This summer Governor Murphy hired someone who served time for taking bribes as a Passaic councilman to work as a special assistant to the State Commissioner of Education.

Marcellus Jackson will serve in the office of civic and social engagement for the department. Whatever the f@$# that is! What it is, is another $70,000 a year job to add to the public payroll and add to Murphy's resume of pandering to minority groups and special interests. This conviction wasn't the result of a youthful indiscretion of being involved with drugs or mischief. No! This was taking $26,000 worth of bribes for special favors in the city he was elected to serve. A clear breach of public trust and a major no-no. The kind of thing that should preclude one from serving in a public capacity in the future. Not now. Not in the Murphy administration.

Our own Dino Flammia participated in a press conference with the Governor today, and he essentially says it may be "the new norm" to see convicted officials back in state government.

When asked about the hire of Marcellus Jackson, Murphy said, "I hope we see a lot more than this -- that somebody made a mistake, they admitted it, they repented, they paid their price. We have to get these folks back up on their feet in society in this state. We have one of the harshest states in the nation in terms of allowing what I just said to happen. Marcellus has done all of the above and I think we should all accept that that should be the new norm." Murphy went on to say, "We feel completely comfortable with the process that Marcellus went through."

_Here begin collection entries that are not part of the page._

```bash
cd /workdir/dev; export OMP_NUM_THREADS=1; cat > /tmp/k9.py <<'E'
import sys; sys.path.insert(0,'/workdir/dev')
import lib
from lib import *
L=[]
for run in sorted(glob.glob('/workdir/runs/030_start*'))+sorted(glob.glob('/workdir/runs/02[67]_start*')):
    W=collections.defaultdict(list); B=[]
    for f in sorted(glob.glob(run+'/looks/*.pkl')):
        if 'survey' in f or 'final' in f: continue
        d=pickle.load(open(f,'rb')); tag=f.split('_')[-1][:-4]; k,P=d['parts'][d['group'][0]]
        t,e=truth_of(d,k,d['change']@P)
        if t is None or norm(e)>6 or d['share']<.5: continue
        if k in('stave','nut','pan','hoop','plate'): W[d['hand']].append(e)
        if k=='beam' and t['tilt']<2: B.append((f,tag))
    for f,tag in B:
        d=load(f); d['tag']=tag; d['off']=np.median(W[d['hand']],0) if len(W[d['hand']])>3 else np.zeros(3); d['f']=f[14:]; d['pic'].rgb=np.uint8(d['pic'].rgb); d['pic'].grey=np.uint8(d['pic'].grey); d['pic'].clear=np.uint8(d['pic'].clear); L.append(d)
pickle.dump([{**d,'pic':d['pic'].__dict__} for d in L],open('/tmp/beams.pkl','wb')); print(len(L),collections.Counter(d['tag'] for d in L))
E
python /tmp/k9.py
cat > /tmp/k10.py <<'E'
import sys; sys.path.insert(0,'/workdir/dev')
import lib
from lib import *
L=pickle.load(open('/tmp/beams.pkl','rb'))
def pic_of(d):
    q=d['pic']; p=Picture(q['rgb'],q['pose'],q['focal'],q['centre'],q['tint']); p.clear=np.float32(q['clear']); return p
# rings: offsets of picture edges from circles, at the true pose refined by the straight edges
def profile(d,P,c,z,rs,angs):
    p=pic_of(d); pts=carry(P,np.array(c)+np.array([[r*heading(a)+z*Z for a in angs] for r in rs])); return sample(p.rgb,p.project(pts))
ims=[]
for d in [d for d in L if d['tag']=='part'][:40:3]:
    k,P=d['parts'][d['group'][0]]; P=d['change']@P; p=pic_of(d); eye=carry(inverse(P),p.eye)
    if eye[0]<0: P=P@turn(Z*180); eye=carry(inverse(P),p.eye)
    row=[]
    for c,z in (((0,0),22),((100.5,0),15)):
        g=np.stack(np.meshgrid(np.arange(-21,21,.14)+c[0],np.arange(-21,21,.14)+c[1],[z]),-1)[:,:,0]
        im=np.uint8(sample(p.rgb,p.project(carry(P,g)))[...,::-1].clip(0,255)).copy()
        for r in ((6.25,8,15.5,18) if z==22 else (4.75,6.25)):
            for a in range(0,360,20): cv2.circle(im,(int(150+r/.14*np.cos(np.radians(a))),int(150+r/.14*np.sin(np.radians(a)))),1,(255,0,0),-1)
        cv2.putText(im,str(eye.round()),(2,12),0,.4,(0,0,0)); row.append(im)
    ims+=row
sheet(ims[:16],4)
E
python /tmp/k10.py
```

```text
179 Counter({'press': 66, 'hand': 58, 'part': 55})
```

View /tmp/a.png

If all of this makes Murphy look like a compassionate liberal who believes in second chances and ups his street cred with the base, then it's good thing in his eyes. Yes, the world is upside down. Which makes it all the more easy for your money to fall out of your pockets and into the coffers of the state government. When he met the fake official in a parking lot back in 2007 to take a $6,000 payment, Jackson said "I appreciate it, baby...good things is gonna happen," That didn't turn out as well as he hoped that day. But on the day of his sentencing in December of that year, he said "I shall return." And he has. Lucky us!